An older signpost, at Vicarstown Cross, on the Butter Road, carries the correct approximation of the name in its anglicised form: Matehy. I must admit that it is impossible for those not-in-the-know who come across it to pronounce it correctly. One friend renders the name as a diminutive of mathematics: maths, and offers it as ‘math-hie’, while most others are pushed to a composite of something that we wipe our feet on and dried grass for cattle as in ‘mat-hay’. I particularly enjoy when some Americans pull up in a self-drive car to look for directions to Blarney and I orientate them in the direction of the unpronouncable. Its correct and oblique pronounciation is ‘maw-te-ha’ which comes directly from the Irish Magh Teithe. Magh Teicheadh might be translated as the ‘Plain of the Retreat’ or the ‘Plain of Flight’, as in the sense of fleeing.

I can remember so well when I first moved to this lovely area, the neighbours called in, to introduce themselves, bringing with them welcoming gifts of bags of spuds, fresh hens’ eggs and steaming apple tarts. Remarkably, each and everyone of them, over the cup of tea, separately and unknowingly, recounted the legend of the graveyard in Matehy. This, within a few minutes of just meeting them! Their need to retell the tale and empower me in its significance as soon as possible was like some kind of initiation ritual and one which gave our locality its emotional and psychological identity. Such was and still is my fascination with the detail, I regularly walk the short distance up the road to the small cluster of houses that make up the sleepy community of Matehy.
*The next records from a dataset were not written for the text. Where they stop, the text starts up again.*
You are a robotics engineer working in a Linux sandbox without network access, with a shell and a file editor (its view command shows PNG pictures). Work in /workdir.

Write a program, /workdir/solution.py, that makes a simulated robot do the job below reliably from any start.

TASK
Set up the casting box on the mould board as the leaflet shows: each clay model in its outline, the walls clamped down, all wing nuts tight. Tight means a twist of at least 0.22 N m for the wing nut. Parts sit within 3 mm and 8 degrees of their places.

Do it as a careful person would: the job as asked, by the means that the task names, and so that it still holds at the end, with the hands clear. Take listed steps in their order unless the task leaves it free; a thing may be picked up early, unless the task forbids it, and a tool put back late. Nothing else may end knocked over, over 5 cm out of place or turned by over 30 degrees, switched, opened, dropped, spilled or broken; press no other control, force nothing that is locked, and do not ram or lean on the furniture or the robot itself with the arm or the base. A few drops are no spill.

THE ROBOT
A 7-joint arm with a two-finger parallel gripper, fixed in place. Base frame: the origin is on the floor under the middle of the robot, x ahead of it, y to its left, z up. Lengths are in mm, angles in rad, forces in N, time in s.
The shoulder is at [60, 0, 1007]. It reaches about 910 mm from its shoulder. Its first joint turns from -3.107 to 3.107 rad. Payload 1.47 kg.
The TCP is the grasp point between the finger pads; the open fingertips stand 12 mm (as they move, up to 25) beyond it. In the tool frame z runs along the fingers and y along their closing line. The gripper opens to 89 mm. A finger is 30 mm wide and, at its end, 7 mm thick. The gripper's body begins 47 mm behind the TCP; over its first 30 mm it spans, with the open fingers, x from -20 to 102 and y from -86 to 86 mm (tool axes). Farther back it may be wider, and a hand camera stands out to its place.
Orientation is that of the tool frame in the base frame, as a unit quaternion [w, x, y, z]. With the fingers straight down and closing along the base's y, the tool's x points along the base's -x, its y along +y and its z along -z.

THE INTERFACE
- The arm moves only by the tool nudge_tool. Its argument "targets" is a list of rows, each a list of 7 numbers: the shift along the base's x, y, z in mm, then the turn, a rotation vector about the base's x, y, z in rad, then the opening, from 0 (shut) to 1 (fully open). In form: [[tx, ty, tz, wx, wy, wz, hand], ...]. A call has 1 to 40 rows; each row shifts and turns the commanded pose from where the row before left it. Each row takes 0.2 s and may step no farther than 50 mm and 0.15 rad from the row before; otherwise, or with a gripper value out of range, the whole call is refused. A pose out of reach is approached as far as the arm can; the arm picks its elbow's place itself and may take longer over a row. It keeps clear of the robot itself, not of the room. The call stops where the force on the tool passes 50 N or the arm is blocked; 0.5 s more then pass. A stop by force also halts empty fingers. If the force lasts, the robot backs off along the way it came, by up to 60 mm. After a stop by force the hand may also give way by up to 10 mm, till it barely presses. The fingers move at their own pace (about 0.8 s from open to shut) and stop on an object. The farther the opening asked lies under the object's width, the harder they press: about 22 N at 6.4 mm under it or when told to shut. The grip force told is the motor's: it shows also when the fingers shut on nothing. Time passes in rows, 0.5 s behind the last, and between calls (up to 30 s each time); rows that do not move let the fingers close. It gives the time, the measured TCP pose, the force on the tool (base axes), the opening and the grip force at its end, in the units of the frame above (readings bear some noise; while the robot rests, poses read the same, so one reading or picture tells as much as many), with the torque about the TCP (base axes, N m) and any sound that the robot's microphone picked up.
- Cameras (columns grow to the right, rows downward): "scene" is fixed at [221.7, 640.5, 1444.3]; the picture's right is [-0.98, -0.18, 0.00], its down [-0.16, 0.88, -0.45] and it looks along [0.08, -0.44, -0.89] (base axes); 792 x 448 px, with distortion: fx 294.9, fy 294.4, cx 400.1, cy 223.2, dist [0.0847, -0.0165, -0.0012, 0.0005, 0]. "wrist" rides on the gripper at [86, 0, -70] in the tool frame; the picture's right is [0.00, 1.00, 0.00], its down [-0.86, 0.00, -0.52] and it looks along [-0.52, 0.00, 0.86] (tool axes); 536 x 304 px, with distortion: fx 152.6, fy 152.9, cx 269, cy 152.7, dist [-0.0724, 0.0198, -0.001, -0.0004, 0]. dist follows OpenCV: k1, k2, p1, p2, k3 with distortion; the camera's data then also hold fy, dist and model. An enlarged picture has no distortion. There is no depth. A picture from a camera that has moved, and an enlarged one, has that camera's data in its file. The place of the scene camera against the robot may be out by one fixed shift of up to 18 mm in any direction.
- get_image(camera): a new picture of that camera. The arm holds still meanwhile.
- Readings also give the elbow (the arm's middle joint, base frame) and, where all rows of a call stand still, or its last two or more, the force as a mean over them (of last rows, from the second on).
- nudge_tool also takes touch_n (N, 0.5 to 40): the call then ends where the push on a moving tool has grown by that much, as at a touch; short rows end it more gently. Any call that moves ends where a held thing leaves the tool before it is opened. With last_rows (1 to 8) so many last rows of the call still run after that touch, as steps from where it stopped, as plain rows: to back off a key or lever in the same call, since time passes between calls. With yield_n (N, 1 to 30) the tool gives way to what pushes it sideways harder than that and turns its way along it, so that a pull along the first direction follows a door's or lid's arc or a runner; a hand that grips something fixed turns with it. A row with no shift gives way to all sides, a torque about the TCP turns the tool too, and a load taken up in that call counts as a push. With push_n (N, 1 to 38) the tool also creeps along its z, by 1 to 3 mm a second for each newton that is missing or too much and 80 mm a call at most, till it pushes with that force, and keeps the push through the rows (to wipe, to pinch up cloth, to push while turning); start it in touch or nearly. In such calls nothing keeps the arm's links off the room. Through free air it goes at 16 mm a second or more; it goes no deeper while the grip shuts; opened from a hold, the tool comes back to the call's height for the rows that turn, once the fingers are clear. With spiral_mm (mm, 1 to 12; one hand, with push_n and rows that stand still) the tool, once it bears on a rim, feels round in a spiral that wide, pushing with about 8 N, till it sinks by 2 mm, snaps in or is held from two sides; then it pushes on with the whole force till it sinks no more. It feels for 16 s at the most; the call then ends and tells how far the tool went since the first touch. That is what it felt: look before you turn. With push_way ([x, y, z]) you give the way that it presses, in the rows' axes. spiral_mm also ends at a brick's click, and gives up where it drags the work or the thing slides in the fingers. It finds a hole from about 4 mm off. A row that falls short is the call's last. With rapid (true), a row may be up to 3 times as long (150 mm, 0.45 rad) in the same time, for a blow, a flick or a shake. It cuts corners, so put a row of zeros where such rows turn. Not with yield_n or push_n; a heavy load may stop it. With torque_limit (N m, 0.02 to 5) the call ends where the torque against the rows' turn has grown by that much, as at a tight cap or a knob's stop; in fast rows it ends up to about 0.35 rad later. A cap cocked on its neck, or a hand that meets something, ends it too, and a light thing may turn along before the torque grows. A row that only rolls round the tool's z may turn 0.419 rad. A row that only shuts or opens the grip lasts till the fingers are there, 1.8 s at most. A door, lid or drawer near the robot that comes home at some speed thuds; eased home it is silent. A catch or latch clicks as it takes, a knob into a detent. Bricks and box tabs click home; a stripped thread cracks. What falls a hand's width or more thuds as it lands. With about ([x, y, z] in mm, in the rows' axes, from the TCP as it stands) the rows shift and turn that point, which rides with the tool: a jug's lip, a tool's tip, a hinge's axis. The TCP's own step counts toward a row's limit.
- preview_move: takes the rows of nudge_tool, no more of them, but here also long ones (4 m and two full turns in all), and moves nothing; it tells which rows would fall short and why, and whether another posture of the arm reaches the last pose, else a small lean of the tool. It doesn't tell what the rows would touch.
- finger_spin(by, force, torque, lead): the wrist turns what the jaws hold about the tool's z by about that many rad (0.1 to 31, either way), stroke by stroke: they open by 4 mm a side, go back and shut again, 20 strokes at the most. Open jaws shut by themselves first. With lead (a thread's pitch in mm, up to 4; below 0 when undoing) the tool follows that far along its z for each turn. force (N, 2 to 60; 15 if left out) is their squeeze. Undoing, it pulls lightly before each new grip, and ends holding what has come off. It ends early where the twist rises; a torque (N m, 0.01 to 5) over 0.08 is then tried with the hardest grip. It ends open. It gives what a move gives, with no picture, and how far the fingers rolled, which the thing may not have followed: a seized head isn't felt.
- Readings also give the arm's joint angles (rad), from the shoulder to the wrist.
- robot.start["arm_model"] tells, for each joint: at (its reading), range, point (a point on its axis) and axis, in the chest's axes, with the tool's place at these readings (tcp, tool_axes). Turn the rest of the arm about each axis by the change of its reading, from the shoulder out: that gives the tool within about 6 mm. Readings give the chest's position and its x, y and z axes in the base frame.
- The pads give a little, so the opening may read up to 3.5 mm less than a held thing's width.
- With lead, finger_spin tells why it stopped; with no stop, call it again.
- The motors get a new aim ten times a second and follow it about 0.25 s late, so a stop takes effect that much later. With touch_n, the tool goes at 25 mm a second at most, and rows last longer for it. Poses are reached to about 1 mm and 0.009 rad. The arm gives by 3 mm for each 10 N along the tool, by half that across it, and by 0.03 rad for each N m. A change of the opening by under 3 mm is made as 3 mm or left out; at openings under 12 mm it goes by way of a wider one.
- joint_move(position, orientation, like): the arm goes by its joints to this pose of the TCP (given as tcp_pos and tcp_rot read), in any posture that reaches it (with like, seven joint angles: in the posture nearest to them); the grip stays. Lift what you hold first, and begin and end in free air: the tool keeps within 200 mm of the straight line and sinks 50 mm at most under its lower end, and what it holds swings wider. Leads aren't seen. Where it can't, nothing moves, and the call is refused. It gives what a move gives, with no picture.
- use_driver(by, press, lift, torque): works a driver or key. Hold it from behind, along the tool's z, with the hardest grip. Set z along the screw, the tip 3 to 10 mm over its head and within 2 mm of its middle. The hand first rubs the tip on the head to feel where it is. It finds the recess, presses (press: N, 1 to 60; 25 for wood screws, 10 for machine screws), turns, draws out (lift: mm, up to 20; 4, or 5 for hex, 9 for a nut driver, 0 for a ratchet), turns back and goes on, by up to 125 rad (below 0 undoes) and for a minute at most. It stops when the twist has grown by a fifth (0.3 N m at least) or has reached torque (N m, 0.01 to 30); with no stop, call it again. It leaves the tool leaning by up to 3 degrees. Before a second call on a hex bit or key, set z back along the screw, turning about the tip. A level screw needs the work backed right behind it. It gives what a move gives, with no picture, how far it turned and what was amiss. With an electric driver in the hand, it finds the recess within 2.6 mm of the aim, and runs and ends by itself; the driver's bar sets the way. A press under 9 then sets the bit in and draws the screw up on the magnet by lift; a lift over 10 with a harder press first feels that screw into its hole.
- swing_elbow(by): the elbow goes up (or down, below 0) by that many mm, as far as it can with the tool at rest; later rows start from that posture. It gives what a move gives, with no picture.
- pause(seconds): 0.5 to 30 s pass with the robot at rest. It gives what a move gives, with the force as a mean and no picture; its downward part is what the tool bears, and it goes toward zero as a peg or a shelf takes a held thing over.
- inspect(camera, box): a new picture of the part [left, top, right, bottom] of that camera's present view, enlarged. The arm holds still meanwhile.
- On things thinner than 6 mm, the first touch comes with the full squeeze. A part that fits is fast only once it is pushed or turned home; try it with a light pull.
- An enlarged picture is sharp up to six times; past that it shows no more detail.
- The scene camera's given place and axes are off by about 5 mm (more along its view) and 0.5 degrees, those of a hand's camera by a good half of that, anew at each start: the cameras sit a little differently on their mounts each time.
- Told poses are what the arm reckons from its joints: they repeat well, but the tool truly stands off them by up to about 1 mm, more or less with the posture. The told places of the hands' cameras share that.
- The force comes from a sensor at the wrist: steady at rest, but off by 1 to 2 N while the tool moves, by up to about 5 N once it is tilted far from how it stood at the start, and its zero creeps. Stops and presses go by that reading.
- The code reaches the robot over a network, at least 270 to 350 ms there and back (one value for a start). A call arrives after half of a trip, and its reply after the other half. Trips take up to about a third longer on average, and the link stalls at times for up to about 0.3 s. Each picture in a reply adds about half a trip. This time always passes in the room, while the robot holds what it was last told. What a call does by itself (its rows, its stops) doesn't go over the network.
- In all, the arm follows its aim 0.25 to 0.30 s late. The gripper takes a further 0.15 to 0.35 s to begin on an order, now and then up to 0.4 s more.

It has a fine school, an unusually named pub ‘The Strand Bar’, a small, disused post office, a church, a garage for tractor repairs and above all, a most imposing graveyard.

This is a classic graveyard  and has all the qualities that one would wish for in a place of antiquity. Firstly, the large circular wall which defines its perimeter puts one in mind of an early medieval foundation, similar to Donoughmore and Aghabullogue just out the road. Whether it is of that age or not, some of the walls of a ruined church from the later medieval period remain, ivy-clad and flanked by a number of towering yew trees. The sheer number of burials over time has created an undulating surface to the graveyard and the whole area is strewn with a host of magnificently carved headstones dating from the late 1700s onwards. One grave, from 1895, which reads ‘he served his country and loved his kind’ is that of the great, Cork-born patriot, Denny Lane, one of the leaders of the Young Irelanders and author of the much loved song Carrigdhoun.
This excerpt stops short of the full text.